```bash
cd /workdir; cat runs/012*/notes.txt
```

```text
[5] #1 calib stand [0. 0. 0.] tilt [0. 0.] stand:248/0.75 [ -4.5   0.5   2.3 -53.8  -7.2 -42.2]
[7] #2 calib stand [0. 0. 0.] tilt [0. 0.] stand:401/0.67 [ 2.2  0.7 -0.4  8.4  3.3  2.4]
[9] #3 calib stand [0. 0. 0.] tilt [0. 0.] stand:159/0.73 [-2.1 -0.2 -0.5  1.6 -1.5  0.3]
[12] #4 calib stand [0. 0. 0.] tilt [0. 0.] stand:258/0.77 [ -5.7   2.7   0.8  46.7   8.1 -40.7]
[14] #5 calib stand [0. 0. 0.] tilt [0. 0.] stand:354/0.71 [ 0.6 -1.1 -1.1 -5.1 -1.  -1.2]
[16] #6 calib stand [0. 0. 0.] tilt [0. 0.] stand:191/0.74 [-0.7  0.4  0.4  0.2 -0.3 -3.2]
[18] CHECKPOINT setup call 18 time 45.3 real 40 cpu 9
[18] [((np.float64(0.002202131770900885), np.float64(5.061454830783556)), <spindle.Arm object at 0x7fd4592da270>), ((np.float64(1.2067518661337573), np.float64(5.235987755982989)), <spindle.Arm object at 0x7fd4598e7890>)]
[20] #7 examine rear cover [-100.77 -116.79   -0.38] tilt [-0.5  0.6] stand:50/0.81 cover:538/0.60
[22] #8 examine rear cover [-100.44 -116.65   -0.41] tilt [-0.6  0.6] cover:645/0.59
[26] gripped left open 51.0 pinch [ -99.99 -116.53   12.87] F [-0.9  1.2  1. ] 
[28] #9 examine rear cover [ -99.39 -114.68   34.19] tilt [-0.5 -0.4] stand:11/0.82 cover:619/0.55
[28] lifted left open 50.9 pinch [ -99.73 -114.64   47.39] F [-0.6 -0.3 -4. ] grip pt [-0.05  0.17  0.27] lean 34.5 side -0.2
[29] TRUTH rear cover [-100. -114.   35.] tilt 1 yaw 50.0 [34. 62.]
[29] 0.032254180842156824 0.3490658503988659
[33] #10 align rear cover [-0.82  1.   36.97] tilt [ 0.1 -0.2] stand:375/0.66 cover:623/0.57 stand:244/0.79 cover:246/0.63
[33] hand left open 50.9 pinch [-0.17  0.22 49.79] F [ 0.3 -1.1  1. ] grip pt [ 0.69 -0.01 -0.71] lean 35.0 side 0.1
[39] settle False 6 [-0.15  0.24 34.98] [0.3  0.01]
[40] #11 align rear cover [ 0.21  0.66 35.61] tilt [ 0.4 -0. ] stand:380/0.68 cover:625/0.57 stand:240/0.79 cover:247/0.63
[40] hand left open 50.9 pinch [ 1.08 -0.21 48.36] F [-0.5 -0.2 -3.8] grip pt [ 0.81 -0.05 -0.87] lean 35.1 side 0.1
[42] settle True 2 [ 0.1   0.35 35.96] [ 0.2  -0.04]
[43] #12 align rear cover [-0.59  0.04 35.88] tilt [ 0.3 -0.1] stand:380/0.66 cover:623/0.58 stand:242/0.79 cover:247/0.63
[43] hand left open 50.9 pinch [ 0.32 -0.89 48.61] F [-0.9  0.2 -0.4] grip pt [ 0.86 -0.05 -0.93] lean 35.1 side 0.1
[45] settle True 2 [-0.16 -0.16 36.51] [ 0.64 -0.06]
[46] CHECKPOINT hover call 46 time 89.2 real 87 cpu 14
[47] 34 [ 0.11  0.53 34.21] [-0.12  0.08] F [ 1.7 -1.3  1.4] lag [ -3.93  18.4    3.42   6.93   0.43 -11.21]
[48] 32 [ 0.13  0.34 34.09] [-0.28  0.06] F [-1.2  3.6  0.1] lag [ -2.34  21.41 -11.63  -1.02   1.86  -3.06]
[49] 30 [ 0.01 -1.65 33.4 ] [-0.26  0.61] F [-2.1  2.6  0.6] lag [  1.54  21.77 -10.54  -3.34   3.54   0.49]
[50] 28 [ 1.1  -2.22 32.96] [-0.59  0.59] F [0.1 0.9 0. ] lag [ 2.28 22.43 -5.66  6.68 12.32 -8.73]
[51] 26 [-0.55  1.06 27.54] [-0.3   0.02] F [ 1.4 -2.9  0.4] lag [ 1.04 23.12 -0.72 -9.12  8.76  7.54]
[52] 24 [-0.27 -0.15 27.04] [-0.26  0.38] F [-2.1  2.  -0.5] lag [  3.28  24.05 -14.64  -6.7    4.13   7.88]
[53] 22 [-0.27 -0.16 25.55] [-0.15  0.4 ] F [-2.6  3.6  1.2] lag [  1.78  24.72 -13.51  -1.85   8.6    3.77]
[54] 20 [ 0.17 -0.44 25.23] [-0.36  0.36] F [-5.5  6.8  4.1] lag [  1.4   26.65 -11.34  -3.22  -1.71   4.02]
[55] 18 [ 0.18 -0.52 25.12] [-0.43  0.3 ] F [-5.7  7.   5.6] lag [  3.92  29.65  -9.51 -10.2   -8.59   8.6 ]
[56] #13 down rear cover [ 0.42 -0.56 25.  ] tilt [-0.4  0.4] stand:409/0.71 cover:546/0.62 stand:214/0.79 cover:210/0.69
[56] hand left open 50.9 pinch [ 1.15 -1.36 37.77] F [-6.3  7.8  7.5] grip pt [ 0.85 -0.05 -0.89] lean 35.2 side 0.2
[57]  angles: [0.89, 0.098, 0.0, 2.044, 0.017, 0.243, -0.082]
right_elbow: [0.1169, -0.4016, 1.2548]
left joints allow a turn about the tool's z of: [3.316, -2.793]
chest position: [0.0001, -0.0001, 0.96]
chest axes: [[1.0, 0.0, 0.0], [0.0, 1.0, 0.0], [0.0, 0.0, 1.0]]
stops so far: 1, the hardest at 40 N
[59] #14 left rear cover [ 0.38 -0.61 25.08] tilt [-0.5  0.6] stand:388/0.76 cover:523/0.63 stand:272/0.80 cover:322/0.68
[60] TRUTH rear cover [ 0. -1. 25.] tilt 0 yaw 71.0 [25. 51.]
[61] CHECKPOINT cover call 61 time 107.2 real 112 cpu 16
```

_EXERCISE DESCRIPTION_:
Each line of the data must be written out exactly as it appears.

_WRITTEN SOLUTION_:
```bash
cd /workdir; cat runs/012*/notes.txt
```

```text
[5] #1 calib stand [0. 0. 0.] tilt [0. 0.] stand:248/0.75 [ -4.5   0.5   2.3 -53.8  -7.2 -42.2]
[7] #2 calib stand [0. 0. 0.] tilt [0. 0.] stand:401/0.67 [ 2.2  0.7 -0.4  8.4  3.3  2.4]
[9] #3 calib stand [0. 0. 0.] tilt [0. 0.] stand:159/0.73 [-2.1 -0.2 -0.5  1.6 -1.5  0.3]
[12] #4 calib stand [0. 0. 0.] tilt [0. 0.] stand:258/0.77 [ -5.7   2.7   0.8  46.7   8.1 -40.7]
[14] #5 calib stand [0. 0. 0.] tilt [0. 0.] stand:354/0.71 [ 0.6 -1.1 -1.1 -5.1 -1.  -1.2]
[16] #6 calib stand [0. 0. 0.] tilt [0. 0.] stand:191/0.74 [-0.7  0.4  0.4  0.2 -0.3 -3.2]
[18] CHECKPOINT setup call 18 time 45.3 real 40 cpu 9
[18] [((np.float64(0.002202131770900885), np.float64(5.061454830783556)), <spindle.Arm object at 0x7fd4592da270>), ((np.float64(1.2067518661337573), np.float64(5.235987755982989)), <spindle.Arm object at 0x7fd4598e7890>)]
[20] #7 examine rear cover [-100.77 -116.79   -0.38] tilt [-0.5  0.6] stand:50/0.81 cover:538/0.60
[22] #8 examine rear cover [-100.44 -116.65   -0.41] tilt [-0.6  0.6] cover:645/0.59
[26] gripped left open 51.0 pinch [ -99.99 -116.53   12.87] F [-0.9  1.2  1. ] 
[28] #9 examine rear cover [ -99.39 -114.68   34.19] tilt [-0.5 -0.4] stand:11/0.82 cover:619/0.55
[28] lifted left open 50.9 pinch [ -99.73 -114.64   47.39] F [-0.6 -0.3 -4. ] grip pt [-0.05  0.17  0.27] lean 34.5 side -0.2
[29] TRUTH rear cover [-100. -114.   35.] tilt 1 yaw 50.0 [34. 62.]
[29] 0.032254180842156824 0.3490658503988659
[33] #10 align rear cover [-0.82  1.   36.97] tilt [ 0.1 -0.2] stand:375/0.66 cover:623/0.57 stand:244/0.79 cover:246/0.63
[33] hand left open 50.9 pinch [-0.17  0.22 49.79] F [ 0.3 -1.1  1. ] grip pt [ 0.69 -0.01 -0.71] lean 35.0 side 0.1
[39] settle False 6 [-0.15  0.24 34.98] [0.3  0.01]
[40] #11 align rear cover [ 0.21  0.66 35.61] tilt [ 0.4 -0. ] stand:380/0.68 cover:625/0.57 stand:240/0.79 cover:247/0.63
[40] hand left open 50.9 pinch [ 1.08 -0.21 48.36] F [-0.5 -0.2 -3.8] grip pt [ 0.81 -0.05 -0.87] lean 35.1 side 0.1
[42] settle True 2 [ 0.1   0.35 35.96] [ 0.2  -0.04]
[43] #12 align rear cover [-0.59  0.04 35.88] tilt [ 0.3 -0.1] stand:380/0.66 cover:623/0.58 stand:242/0.79 cover:247/0.63
[43] hand left open 50.9 pinch [ 0.32 -0.89 48.61] F [-0.9  0.2 -0.4] grip pt [ 0.86 -0.05 -0.93] lean 35.1 side 0.1
[45] settle True 2 [-0.16 -0.16 36.51] [ 0.64 -0.06]
[46] CHECKPOINT hover call 46 time 89.2 real 87 cpu 14
[47] 34 [ 0.11  0.53 34.21] [-0.12  0.08] F [ 1.7 -1.3  1.4] lag [ -3.93  18.4    3.42   6.93   0.43 -11.21]
[48] 32 [ 0.13  0.34 34.09] [-0.28  0.06] F [-1.2  3.6  0.1] lag [ -2.34  21.41 -11.63  -1.02   1.86  -3.06]
[49] 30 [ 0.01 -1.65 33.4 ] [-0.26  0.61] F [-2.1  2.6  0.6] lag [  1.54  21.77 -10.54  -3.34   3.54   0.49]
[50] 28 [ 1.1  -2.22 32.96] [-0.59  0.59] F [0.1 0.9 0. ] lag [ 2.28 22.43 -5.66  6.68 12.32 -8.73]
[51] 26 [-0.55  1.06 27.54] [-0.3   0.02] F [ 1.4 -2.9  0.4] lag [ 1.04 23.12 -0.72 -9.12  8.76  7.54]
[52] 24 [-0.27 -0.15 27.04] [-0.26  0.38] F [-2.1  2.  -0.5] lag [  3.28  24.05 -14.64  -6.7    4.13   7.88]
[53] 22 [-0.27 -0.16 25.55] [-0.15  0.4 ] F [-2.6  3.6  1.2] lag [  1.78  24.72 -13.51  -1.85   8.6    3.77]
[54] 20 [ 0.17 -0.44 25.23] [-0.36  0.36] F [-5.5  6.8  4.1] lag [  1.4   26.65 -11.34  -3.22  -1.71   4.02]
[55] 18 [ 0.18 -0.52 25.12] [-0.43  0.3 ] F [-5.7  7.   5.6] lag [  3.92  29.65  -9.51 -10.2   -8.59   8.6 ]
[56] #13 down rear cover [ 0.42 -0.56 25.  ] tilt [-0.4  0.4] stand:409/0.71 cover:546/0.62 stand:214/0.79 cover:210/0.69
[56] hand left open 50.9 pinch [ 1.15 -1.36 37.77] F [-6.3  7.8  7.5] grip pt [ 0.85 -0.05 -0.89] lean 35.2 side 0.2
[57]  angles: [0.89, 0.098, 0.0, 2.044, 0.017, 0.243, -0.082]
right_elbow: [0.1169, -0.4016, 1.2548]
left joints allow a turn about the tool's z of: [3.316, -2.793]
chest position: [0.0001, -0.0001, 0.96]
chest axes: [[1.0, 0.0, 0.0], [0.0, 1.0, 0.0], [0.0, 0.0, 1.0]]
stops so far: 1, the hardest at 40 N
[59] #14 left rear cover [ 0.38 -0.61 25.08] tilt [-0.5  0.6] stand:388/0.76 cover:523/0.63 stand:272/0.80 cover:322/0.68
[60] TRUTH rear cover [ 0. -1. 25.] tilt 0 yaw 71.0 [25. 51.]
[61] CHECKPOINT cover call 61 time 107.2 real 112 cpu 16
```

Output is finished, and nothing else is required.